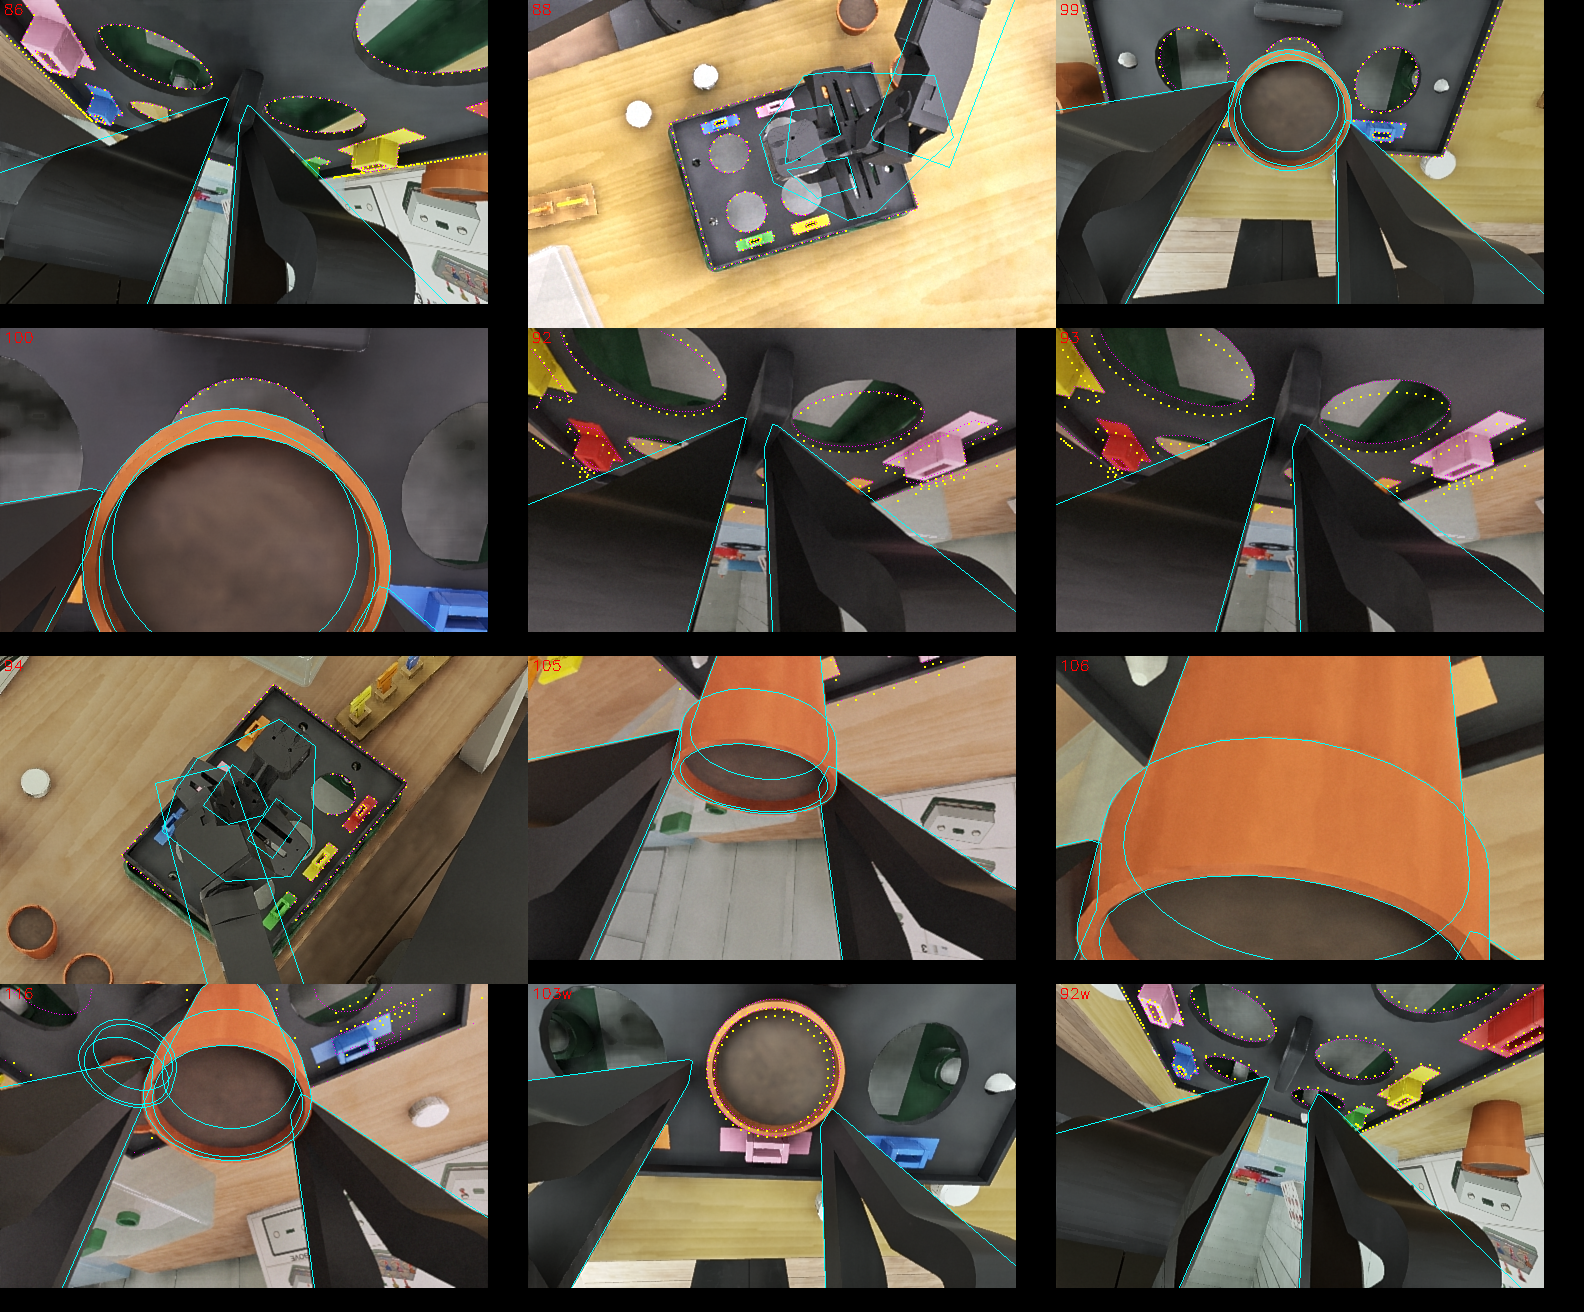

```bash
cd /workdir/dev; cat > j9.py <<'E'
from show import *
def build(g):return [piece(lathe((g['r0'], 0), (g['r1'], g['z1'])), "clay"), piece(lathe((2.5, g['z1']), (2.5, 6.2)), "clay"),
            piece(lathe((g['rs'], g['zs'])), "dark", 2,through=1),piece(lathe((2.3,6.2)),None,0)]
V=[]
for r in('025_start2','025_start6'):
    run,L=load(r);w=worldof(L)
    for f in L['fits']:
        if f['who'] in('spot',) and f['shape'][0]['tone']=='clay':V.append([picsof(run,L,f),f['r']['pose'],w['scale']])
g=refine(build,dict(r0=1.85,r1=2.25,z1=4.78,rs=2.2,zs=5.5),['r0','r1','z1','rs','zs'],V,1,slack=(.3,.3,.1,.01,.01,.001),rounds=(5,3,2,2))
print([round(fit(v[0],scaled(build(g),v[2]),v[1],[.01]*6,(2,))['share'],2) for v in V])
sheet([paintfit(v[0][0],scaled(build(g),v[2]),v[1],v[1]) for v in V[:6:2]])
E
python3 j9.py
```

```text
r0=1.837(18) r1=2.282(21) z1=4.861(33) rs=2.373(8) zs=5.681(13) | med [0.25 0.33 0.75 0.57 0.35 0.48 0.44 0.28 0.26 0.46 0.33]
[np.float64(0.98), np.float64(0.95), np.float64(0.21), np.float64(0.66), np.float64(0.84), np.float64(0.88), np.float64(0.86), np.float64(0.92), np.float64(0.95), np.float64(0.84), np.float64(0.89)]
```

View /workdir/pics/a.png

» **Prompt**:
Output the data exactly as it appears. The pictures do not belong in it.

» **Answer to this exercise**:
```bash
cd /workdir/dev; cat > j9.py <<'E'
from show import *
def build(g):return [piece(lathe((g['r0'], 0), (g['r1'], g['z1'])), "clay"), piece(lathe((2.5, g['z1']), (2.5, 6.2)), "clay"),
            piece(lathe((g['rs'], g['zs'])), "dark", 2,through=1),piece(lathe((2.3,6.2)),None,0)]
V=[]
for r in('025_start2','025_start6'):
    run,L=load(r);w=worldof(L)
    for f in L['fits']:
        if f['who'] in('spot',) and f['shape'][0]['tone']=='clay':V.append([picsof(run,L,f),f['r']['pose'],w['scale']])
g=refine(build,dict(r0=1.85,r1=2.25,z1=4.78,rs=2.2,zs=5.5),['r0','r1','z1','rs','zs'],V,1,slack=(.3,.3,.1,.01,.01,.001),rounds=(5,3,2,2))
print([round(fit(v[0],scaled(build(g),v[2]),v[1],[.01]*6,(2,))['share'],2) for v in V])
sheet([paintfit(v[0][0],scaled(build(g),v[2]),v[1],v[1]) for v in V[:6:2]])
E
python3 j9.py
```

```text
r0=1.837(18) r1=2.282(21) z1=4.861(33) rs=2.373(8) zs=5.681(13) | med [0.25 0.33 0.75 0.57 0.35 0.48 0.44 0.28 0.26 0.46 0.33]
[np.float64(0.98), np.float64(0.95), np.float64(0.21), np.float64(0.66), np.float64(0.84), np.float64(0.88), np.float64(0.86), np.float64(0.92), np.float64(0.95), np.float64(0.84), np.float64(0.89)]
```

View /workdir/pics/a.png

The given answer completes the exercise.